Sudhoff H, Brors D, Al-Lawati A, Gimenez E, Dazert S, Hildmann H
Department of Otorhinolaryngology, Head and Neck Surgery, University of Bochum, Bochum, Germany.
J Laryngol Otol. 2006 Oct;120(10):832-6. doi: 10.1017/S0022215106001927.
To investigate posterior external ear canal wall reconstruction with a composite cartilage titanium mesh graft in canal wall down tympanoplasty and revision surgery for open mastoids.

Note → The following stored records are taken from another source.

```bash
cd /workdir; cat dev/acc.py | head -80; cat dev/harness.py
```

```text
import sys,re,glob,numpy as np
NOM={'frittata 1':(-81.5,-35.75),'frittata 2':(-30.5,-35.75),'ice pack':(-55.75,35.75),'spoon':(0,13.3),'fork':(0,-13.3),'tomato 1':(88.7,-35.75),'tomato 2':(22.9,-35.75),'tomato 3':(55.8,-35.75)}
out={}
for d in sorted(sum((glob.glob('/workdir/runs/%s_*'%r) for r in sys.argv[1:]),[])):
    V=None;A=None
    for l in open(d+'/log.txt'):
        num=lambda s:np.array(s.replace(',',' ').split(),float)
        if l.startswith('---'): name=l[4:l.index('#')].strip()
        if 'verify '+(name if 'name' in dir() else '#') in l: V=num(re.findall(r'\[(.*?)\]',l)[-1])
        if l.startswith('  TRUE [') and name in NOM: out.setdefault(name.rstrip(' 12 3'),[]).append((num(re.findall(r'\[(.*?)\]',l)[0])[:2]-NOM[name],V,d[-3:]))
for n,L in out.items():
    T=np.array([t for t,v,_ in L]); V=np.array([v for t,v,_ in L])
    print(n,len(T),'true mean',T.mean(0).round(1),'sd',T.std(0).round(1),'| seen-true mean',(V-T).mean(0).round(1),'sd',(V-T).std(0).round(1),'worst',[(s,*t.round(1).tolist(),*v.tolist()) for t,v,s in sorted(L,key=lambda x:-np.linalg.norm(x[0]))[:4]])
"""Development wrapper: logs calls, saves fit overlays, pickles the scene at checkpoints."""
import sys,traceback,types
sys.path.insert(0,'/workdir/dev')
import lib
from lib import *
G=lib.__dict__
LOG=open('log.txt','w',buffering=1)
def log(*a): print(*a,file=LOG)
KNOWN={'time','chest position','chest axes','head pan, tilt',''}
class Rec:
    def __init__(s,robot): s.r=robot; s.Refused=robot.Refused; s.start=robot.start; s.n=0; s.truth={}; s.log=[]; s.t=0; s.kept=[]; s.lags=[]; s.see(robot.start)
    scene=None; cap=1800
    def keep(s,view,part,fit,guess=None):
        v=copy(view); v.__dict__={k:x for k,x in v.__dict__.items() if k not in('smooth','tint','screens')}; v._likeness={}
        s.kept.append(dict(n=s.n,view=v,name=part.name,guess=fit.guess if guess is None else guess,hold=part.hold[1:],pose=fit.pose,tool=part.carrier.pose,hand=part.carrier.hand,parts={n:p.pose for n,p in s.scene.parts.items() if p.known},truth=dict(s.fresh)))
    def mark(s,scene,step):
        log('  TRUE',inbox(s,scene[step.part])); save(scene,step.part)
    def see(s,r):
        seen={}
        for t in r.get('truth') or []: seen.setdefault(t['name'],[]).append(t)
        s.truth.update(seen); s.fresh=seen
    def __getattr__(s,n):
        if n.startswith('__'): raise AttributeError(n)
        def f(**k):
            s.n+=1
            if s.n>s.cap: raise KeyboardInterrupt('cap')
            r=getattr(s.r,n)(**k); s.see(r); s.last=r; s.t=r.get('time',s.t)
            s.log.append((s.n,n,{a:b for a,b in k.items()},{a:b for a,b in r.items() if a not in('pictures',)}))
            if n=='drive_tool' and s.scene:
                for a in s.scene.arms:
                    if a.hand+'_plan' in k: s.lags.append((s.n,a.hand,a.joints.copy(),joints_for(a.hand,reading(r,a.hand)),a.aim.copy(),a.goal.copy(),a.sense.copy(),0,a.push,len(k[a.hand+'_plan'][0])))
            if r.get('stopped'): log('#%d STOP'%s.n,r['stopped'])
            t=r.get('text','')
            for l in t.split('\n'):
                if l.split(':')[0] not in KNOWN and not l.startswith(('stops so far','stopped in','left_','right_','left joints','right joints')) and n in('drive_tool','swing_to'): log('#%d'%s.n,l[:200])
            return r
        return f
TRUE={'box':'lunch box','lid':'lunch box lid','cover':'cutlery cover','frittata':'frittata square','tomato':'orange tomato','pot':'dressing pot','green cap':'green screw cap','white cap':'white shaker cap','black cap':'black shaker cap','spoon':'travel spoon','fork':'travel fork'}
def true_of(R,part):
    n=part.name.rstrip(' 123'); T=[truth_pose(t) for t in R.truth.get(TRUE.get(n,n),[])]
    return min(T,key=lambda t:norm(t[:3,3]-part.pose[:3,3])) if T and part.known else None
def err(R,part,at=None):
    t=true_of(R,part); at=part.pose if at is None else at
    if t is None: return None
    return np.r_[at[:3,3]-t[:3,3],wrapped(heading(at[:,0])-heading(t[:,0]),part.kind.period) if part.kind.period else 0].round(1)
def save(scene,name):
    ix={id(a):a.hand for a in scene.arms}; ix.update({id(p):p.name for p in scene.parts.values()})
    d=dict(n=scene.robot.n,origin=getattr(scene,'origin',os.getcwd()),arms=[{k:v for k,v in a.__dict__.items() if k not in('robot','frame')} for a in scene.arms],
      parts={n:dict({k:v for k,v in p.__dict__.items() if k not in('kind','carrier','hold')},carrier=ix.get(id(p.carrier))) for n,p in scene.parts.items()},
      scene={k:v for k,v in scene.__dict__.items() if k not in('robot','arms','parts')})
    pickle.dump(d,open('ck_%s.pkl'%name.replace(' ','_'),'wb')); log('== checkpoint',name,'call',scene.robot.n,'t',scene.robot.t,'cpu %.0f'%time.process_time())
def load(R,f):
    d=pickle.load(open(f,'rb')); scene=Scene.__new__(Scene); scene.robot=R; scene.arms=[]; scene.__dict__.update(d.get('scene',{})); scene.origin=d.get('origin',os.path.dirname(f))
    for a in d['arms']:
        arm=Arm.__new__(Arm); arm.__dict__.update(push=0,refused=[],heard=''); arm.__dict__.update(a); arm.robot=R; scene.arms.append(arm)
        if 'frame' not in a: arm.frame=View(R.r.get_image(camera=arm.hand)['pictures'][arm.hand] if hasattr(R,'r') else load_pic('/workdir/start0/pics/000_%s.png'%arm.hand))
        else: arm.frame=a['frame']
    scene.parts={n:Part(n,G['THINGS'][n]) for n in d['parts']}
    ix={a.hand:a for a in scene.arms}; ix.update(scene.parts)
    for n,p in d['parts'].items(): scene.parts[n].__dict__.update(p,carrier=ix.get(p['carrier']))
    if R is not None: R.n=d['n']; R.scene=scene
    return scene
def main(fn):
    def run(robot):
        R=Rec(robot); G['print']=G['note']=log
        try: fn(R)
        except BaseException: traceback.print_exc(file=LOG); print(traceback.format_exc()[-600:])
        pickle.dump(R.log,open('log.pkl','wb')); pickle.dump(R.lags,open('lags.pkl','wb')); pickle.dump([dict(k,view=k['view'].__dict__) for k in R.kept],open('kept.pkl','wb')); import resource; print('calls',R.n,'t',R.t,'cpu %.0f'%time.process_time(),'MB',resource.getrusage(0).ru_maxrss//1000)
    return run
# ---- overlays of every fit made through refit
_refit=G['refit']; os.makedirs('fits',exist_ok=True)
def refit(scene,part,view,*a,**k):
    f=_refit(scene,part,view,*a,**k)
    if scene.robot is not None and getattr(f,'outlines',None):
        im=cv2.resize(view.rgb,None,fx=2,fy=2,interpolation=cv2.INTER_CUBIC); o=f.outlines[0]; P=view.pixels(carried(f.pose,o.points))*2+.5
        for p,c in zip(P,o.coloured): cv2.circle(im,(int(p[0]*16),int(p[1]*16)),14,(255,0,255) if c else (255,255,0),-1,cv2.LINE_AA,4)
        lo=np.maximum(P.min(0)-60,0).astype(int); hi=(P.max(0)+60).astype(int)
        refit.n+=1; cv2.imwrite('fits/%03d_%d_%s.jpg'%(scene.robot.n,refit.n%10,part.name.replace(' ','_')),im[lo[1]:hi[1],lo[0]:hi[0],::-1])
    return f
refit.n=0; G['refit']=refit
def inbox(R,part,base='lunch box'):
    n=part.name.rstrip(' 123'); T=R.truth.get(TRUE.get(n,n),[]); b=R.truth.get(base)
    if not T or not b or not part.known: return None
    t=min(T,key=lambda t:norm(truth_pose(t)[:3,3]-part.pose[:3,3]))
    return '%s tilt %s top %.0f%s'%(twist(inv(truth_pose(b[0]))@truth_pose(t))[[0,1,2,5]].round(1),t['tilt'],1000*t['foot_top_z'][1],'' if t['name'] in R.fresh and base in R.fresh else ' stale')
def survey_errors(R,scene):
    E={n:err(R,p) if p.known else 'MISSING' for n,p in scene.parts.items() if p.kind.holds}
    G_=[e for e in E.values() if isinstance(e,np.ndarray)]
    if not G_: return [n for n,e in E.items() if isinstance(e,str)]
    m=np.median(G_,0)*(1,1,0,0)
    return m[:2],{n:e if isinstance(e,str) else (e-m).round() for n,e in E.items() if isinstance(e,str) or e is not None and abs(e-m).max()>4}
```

Retrospective case review.
Tertiary referral centre.
As a preliminary study, 15 selected patients underwent reconstruction of a posterior ear canal wall defect with titanium mesh. Large defects of the posterior external auditory canal wall, resulting from canal wall down tympanoplasty or present in revision surgery, were eliminated by reconstruction using a titanium mesh. The mesh was covered with conchal cartilage and attached to the cortical mastoid bone using 3-mm titanium screws.
All patients maintained a normal contour of the external ear canal, without depression, extrusion or infection. There were no failures, based on short-term post-operative controls. However, two procedures had to be revised due to incomplete coverage of the titanium mesh.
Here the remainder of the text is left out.